Trata-se, portanto, de oferecer às crianças e adolescentes das nossas escolas, como componentes da qualidade da educação que queremos construir, situações pedagógicas em que a contextualização, a problematização e a reflexão crítica sobre textos literários sejam trabalhadas, tendo como horizonte a afirmação de uma cultura dos Direitos Humanos, a superação de toda forma de preconceito e discriminação e a valorização dos diferentes grupos sociais, étnico-raciais e culturais.


A questão central

Há alguns anos, coordenei um processo de formação continuada de professores da rede municipal do Rio de Janeiro, em convênio com a organização não governamental Novamerica[2], na perspectiva da Educação em Direitos Humanos. Entre os temas trabalhados estavam questões sobre preconceito e discriminação na sociedade e no cotidiano escolar. Desenvolvemos o curso através de oficinas pedagógicas, estratégia didática que privilegia a articulação entre as dimensões cognitiva, afetiva e de ação, em que os educadores e educadoras vivenciavam várias situações. Entre elas simulava-se uma situação de sala de aula em que um aluno negro chega atrasado e entra discretamente na classe, mas ao ser visto por um dos colegas, este afirma em voz alta: “chegou o neguinho, sujou!”. A partir deste momento, os professores e professoras eram convidados a se colocar no lugar da professora e escrever sinteticamente como reagiriam. Depois deveriam assumir o papel do “neguinho” e imaginar como se sentiriam e o que fariam, e o mesmo em relação ao “colega”. Uma vez terminado este exercício, abriu-se o diálogo tendo por objetivo refletir sobre a situação e propor como poderia ser trabalhada. As falas foram se sucedendo e confluindo para uma posição que afirmava ser melhor continuar a aula como se nada tivesse acontecido e, no final, a professora chamar os dois alunos e conversar com eles. Esta posição tem como consequência retirar a questão do âmbito do coletivo e situá-la no espaço das relações interpessoais e do privado. Quando parecia que o grupo ia se afirmando nesta perspectiva, uma professora negra pediu a palavra e disse com serenidade e muita emoção: “não tem de calar não; é muito sofrido; dói muito; eu fui esta “neguinha” e digo, não dá para calar”. Fez-se um silêncio denso. O testemunho desta professora tocava na questão que considero central:
Porque reiteradamente preferimos silenciar o racismo presente na sociedade brasileira, nas nossas escolas e em cada um/a de nós? Porque preferimos “naturalizar” a discriminação racial ou considerar expressões presentes no nosso cotidiano como “meras brincadeiras”?
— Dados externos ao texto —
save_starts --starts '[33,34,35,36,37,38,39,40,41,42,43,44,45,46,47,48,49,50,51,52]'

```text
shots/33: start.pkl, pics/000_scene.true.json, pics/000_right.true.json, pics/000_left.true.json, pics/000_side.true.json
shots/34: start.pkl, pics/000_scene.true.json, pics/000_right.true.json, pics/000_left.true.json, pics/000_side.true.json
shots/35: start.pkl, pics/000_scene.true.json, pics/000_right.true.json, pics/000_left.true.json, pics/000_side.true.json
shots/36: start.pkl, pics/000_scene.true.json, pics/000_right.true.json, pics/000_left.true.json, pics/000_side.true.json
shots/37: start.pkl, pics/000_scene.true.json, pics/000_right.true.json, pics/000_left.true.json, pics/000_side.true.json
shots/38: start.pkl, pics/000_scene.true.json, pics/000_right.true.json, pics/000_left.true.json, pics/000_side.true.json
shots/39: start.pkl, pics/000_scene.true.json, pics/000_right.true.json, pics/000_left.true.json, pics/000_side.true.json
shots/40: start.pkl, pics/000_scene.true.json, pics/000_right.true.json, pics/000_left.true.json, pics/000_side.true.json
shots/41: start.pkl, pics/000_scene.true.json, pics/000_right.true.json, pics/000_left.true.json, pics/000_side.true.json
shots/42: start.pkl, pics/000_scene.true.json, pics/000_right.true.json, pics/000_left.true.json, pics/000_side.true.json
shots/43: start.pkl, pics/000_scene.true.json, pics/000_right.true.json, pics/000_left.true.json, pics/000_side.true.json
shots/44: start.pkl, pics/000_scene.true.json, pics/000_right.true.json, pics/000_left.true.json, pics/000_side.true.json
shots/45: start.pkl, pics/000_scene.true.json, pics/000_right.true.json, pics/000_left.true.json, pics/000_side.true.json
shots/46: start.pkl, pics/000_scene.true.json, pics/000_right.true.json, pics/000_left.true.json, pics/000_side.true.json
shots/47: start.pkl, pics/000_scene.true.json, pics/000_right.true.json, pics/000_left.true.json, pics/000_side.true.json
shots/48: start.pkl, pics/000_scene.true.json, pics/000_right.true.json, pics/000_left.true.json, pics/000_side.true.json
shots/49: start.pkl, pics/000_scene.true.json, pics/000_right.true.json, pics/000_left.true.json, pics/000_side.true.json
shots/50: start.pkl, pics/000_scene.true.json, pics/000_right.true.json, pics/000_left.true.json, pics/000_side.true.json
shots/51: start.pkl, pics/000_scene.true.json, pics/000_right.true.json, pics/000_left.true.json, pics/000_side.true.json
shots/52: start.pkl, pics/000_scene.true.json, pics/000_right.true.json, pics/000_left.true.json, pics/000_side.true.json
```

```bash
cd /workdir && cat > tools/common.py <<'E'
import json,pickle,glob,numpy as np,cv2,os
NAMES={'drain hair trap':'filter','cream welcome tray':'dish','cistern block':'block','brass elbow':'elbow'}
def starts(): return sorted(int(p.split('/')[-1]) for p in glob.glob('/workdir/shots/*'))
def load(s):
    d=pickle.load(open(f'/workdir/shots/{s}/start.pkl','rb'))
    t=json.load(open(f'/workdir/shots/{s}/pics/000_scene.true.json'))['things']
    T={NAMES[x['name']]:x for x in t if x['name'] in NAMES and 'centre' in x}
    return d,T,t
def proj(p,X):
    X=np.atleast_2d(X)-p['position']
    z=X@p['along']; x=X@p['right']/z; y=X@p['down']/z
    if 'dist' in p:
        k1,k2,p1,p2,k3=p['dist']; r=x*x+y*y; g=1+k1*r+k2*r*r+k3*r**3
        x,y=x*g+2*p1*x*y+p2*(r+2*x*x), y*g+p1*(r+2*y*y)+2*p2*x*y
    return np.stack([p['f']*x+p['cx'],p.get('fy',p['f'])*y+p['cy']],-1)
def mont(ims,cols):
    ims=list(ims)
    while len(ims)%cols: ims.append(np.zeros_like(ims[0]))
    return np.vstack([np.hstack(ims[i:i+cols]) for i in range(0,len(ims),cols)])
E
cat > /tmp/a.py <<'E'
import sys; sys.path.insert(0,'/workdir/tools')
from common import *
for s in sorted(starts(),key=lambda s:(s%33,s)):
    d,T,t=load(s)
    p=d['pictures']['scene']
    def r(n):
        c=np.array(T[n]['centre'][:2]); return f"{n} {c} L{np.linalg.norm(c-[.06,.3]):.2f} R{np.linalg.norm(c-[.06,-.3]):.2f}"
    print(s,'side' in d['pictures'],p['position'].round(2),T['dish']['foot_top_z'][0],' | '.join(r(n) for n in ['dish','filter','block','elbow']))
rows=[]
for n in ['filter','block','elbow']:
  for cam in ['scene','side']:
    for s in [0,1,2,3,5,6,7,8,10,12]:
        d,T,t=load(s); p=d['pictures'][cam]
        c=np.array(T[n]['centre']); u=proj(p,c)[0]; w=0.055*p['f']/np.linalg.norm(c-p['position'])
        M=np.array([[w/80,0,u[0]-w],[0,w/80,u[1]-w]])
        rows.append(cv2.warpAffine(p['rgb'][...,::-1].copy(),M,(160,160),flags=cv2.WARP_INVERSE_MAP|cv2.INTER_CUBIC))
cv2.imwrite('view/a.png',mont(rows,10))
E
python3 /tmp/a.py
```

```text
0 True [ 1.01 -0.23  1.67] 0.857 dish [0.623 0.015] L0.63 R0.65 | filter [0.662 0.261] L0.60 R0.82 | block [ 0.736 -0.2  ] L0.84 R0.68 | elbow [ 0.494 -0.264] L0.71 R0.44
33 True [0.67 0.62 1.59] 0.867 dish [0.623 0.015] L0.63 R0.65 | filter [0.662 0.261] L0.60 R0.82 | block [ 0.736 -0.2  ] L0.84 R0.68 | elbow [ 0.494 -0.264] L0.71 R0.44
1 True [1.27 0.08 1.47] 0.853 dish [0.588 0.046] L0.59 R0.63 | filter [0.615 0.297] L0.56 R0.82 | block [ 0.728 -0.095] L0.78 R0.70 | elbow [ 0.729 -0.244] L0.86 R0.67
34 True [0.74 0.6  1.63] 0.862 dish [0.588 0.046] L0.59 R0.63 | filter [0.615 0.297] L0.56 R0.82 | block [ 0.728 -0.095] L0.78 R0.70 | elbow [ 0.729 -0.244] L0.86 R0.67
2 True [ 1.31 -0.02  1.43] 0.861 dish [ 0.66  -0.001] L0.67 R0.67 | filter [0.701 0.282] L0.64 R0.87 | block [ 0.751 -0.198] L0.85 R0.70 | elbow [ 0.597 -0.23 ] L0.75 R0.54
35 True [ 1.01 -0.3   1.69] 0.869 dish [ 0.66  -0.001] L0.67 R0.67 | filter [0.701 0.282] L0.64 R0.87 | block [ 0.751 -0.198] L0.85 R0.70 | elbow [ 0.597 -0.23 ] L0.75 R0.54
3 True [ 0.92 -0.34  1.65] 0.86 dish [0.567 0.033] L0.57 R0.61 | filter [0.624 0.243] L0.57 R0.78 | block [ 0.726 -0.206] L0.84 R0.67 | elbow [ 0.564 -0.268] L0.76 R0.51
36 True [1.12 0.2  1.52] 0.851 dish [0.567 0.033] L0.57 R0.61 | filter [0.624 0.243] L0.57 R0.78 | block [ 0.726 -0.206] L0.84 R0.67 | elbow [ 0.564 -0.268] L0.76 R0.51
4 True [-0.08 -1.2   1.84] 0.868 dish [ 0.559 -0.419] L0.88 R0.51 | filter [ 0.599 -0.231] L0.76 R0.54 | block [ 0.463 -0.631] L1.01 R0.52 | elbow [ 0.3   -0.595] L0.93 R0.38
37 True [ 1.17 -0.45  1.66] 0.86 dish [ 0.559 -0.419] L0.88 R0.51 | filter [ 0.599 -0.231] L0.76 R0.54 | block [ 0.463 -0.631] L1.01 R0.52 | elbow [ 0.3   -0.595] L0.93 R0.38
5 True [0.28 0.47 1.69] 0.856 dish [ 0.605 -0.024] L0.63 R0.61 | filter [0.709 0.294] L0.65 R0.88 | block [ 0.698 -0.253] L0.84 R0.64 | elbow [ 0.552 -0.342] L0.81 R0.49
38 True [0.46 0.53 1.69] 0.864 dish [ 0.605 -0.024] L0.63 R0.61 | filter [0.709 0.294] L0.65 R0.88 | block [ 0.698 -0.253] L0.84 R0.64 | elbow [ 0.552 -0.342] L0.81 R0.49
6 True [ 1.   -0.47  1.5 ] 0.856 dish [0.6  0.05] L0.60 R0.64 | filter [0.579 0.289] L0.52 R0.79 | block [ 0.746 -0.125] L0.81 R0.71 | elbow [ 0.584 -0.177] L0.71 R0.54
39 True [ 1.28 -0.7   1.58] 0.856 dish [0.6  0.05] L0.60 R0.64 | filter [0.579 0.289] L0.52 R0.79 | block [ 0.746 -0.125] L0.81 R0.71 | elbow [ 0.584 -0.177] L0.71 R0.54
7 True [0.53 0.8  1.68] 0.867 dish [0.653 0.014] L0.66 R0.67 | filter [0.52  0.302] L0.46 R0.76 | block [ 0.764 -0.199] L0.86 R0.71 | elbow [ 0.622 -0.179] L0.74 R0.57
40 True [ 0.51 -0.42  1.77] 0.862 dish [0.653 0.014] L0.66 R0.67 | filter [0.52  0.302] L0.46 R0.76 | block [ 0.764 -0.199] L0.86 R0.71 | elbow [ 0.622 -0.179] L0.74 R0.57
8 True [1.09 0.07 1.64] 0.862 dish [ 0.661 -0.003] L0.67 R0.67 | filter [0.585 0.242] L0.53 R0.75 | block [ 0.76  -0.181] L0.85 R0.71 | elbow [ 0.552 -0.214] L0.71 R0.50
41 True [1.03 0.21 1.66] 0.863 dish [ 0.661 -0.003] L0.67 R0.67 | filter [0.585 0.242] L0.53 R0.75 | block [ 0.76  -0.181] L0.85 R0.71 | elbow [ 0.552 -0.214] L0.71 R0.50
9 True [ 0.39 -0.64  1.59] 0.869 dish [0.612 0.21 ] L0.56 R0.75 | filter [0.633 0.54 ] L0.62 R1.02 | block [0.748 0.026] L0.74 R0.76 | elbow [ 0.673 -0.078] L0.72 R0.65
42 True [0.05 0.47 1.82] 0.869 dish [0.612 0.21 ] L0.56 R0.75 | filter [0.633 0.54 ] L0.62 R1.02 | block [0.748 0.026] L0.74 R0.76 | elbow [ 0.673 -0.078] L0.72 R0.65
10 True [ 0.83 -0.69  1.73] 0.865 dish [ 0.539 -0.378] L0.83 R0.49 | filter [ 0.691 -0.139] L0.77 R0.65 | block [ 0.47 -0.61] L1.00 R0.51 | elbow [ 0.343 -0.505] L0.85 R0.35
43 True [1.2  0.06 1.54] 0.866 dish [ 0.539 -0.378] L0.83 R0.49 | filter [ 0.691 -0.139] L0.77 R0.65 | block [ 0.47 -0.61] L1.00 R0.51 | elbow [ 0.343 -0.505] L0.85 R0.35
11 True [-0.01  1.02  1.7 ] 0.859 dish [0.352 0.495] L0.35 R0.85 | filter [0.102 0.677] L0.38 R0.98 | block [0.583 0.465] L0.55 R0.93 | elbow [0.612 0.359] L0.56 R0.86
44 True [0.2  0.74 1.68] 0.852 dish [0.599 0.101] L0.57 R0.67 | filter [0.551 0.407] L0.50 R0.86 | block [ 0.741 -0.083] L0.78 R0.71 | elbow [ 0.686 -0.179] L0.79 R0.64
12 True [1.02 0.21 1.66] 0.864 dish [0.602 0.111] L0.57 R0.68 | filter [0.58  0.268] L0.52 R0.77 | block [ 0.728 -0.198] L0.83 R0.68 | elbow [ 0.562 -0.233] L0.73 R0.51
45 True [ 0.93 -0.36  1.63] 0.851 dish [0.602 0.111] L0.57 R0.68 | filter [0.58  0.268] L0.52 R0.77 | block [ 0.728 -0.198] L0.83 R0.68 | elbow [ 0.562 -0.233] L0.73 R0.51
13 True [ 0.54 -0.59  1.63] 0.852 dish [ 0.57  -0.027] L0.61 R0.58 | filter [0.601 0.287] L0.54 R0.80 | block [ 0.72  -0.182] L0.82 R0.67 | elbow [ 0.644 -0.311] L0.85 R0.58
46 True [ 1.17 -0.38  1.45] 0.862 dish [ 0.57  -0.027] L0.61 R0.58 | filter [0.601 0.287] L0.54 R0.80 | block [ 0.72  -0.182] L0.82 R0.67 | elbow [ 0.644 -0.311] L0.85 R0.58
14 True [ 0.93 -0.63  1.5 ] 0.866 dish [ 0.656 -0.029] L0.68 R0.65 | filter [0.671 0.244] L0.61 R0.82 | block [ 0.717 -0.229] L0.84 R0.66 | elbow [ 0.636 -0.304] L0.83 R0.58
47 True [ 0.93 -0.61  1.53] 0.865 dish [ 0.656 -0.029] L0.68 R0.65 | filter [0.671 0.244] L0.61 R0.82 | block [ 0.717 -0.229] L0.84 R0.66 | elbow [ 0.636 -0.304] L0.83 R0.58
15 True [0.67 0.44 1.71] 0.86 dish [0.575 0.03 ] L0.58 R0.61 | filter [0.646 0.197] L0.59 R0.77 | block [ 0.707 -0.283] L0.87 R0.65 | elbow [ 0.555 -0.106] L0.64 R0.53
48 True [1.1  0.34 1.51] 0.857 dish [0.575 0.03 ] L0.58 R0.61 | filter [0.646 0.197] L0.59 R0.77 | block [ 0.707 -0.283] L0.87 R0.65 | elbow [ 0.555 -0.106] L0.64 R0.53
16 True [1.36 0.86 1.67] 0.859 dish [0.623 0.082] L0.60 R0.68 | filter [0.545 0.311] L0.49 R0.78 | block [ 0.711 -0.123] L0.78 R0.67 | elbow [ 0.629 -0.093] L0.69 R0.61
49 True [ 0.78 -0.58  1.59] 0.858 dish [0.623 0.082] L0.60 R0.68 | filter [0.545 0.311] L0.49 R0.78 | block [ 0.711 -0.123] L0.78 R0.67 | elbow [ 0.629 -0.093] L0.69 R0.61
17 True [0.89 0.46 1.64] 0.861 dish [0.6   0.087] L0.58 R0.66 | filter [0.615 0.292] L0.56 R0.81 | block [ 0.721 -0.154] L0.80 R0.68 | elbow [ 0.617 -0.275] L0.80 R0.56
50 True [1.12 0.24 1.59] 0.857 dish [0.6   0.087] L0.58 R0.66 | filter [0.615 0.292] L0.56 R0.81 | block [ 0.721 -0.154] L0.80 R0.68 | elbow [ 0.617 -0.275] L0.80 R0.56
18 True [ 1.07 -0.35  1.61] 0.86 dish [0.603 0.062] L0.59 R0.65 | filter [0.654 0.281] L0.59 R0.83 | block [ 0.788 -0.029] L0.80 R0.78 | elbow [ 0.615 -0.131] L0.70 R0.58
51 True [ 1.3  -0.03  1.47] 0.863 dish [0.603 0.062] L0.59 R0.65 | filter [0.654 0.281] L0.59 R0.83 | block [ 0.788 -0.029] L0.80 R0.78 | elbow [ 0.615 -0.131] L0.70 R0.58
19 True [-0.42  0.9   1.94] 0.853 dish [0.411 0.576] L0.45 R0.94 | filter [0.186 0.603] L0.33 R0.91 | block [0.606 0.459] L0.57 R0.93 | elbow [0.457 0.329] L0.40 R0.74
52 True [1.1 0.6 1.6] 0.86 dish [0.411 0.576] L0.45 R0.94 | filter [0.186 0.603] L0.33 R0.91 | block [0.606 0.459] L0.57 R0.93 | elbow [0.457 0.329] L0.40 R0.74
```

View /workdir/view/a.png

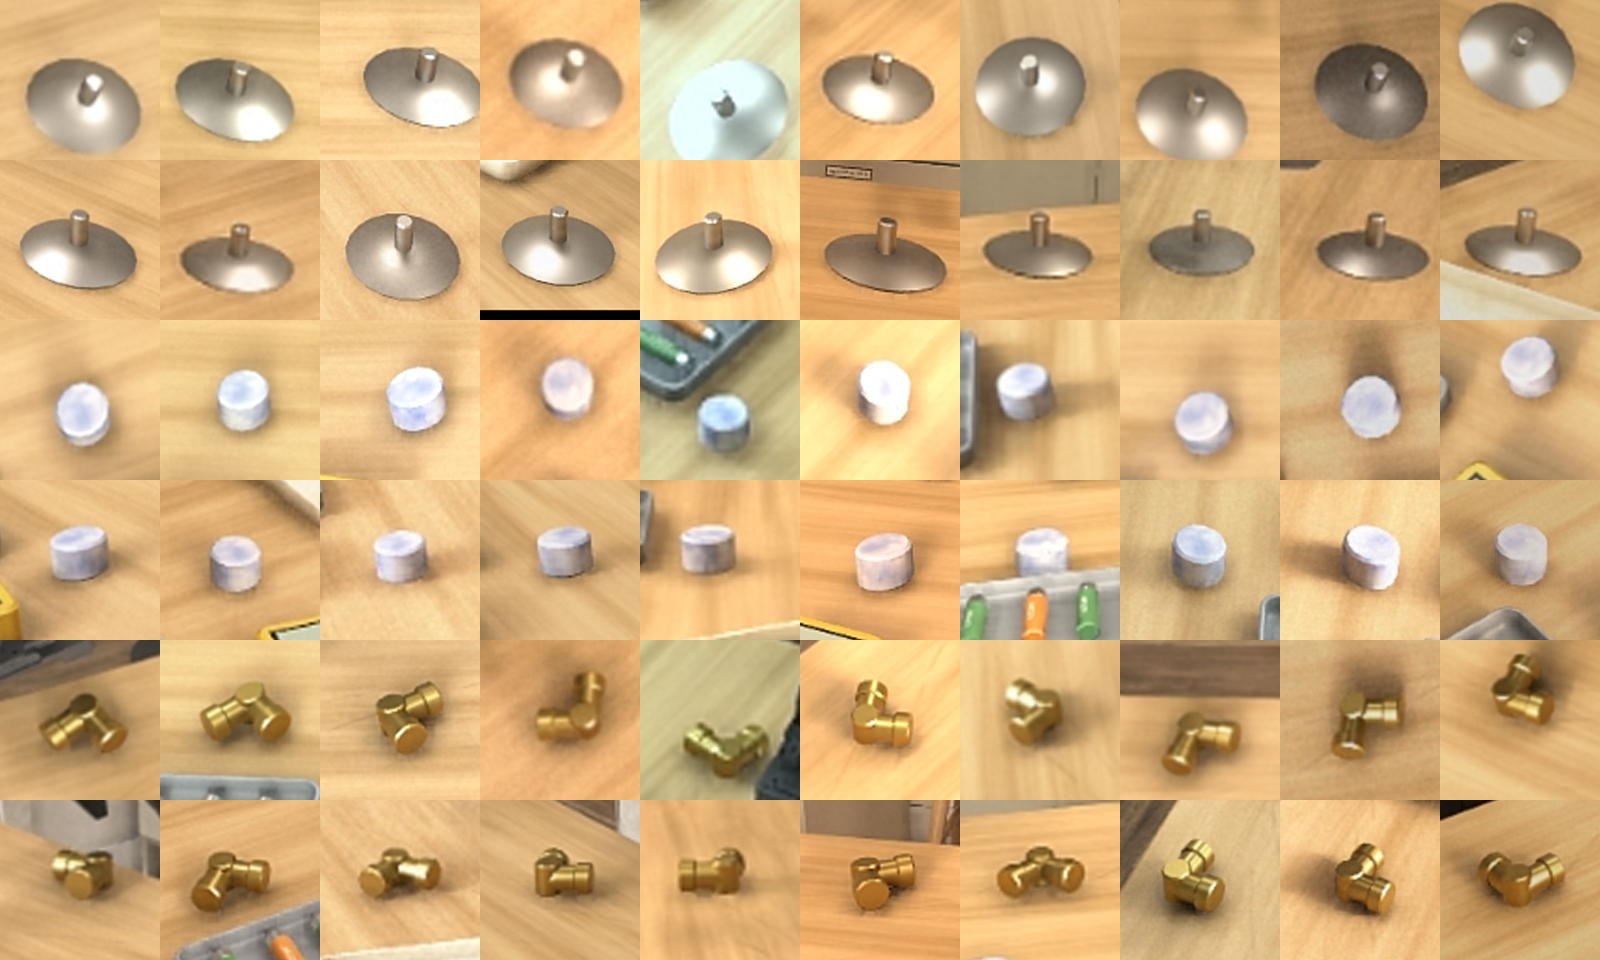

Considero que estamos chamados como educadores e educadoras, cidadãos e cidadãs, a “desnaturalizar” estas situações. “Não dá para calar”. A escola é um espaço privilegiado para esta “desnaturalização” de afirmações, atitudes e comportamentos e os professores e professoras agentes fundamentais neste processo.. Neste sentido, é importante problematizar questões como a discriminação e os estereótipos raciais presentes em textos de diferentes natureza - literários, didáticos e outros -, assim como em imagens e outras produções culturais e valorizar as diferenças constitutivas na nossa sociedade, não permitindo que se transformem em desigualdades. Trata-se de uma exigência da educação em Direitos Humanos e do fortalecimento da nossa ainda frágil democracia.

Rio de Janeiro, 20 de novembro de 2010


[1] Professora Titular do Departamento de Educação da PUC-Rio. Coordenadora do GECEC (Grupo de estudos sobre Cotidiano, Educação e Culturas). Membro do Comitê Nacional de Educação em Direitos Humanos.